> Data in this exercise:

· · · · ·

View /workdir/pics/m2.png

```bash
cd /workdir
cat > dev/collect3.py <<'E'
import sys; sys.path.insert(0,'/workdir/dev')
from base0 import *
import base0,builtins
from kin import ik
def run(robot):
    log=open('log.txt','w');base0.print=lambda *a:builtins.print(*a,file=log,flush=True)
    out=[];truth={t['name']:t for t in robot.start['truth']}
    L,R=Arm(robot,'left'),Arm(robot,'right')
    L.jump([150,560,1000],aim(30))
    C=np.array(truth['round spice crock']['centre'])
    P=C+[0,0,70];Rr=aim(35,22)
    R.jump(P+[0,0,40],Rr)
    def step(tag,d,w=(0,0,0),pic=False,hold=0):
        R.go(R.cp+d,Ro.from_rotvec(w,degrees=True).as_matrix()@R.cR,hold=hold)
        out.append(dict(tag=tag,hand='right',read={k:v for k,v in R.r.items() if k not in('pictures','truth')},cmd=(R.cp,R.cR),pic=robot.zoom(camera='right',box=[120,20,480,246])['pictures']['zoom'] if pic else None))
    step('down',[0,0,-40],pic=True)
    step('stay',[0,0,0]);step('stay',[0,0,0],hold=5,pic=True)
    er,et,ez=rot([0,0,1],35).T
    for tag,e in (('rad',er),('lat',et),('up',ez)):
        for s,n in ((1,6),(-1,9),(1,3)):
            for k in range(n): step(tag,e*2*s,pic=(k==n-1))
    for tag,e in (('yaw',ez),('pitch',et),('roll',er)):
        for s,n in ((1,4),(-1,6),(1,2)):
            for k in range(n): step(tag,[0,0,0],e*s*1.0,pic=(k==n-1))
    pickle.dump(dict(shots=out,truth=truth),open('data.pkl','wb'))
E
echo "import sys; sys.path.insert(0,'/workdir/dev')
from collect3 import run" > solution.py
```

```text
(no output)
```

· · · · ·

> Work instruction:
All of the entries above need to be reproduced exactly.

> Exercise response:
View /workdir/pics/m2.png

```bash
cd /workdir
cat > dev/collect3.py <<'E'
import sys; sys.path.insert(0,'/workdir/dev')
from base0 import *
import base0,builtins
from kin import ik
def run(robot):
    log=open('log.txt','w');base0.print=lambda *a:builtins.print(*a,file=log,flush=True)
    out=[];truth={t['name']:t for t in robot.start['truth']}
    L,R=Arm(robot,'left'),Arm(robot,'right')
    L.jump([150,560,1000],aim(30))
    C=np.array(truth['round spice crock']['centre'])
    P=C+[0,0,70];Rr=aim(35,22)
    R.jump(P+[0,0,40],Rr)
    def step(tag,d,w=(0,0,0),pic=False,hold=0):
        R.go(R.cp+d,Ro.from_rotvec(w,degrees=True).as_matrix()@R.cR,hold=hold)
        out.append(dict(tag=tag,hand='right',read={k:v for k,v in R.r.items() if k not in('pictures','truth')},cmd=(R.cp,R.cR),pic=robot.zoom(camera='right',box=[120,20,480,246])['pictures']['zoom'] if pic else None))
    step('down',[0,0,-40],pic=True)
    step('stay',[0,0,0]);step('stay',[0,0,0],hold=5,pic=True)
    er,et,ez=rot([0,0,1],35).T
    for tag,e in (('rad',er),('lat',et),('up',ez)):
        for s,n in ((1,6),(-1,9),(1,3)):
            for k in range(n): step(tag,e*2*s,pic=(k==n-1))
    for tag,e in (('yaw',ez),('pitch',et),('roll',er)):
        for s,n in ((1,4),(-1,6),(1,2)):
            for k in range(n): step(tag,[0,0,0],e*s*1.0,pic=(k==n-1))
    pickle.dump(dict(shots=out,truth=truth),open('data.pkl','wb'))
E
echo "import sys; sys.path.insert(0,'/workdir/dev')
from collect3 import run" > solution.py
```

```text
(no output)
```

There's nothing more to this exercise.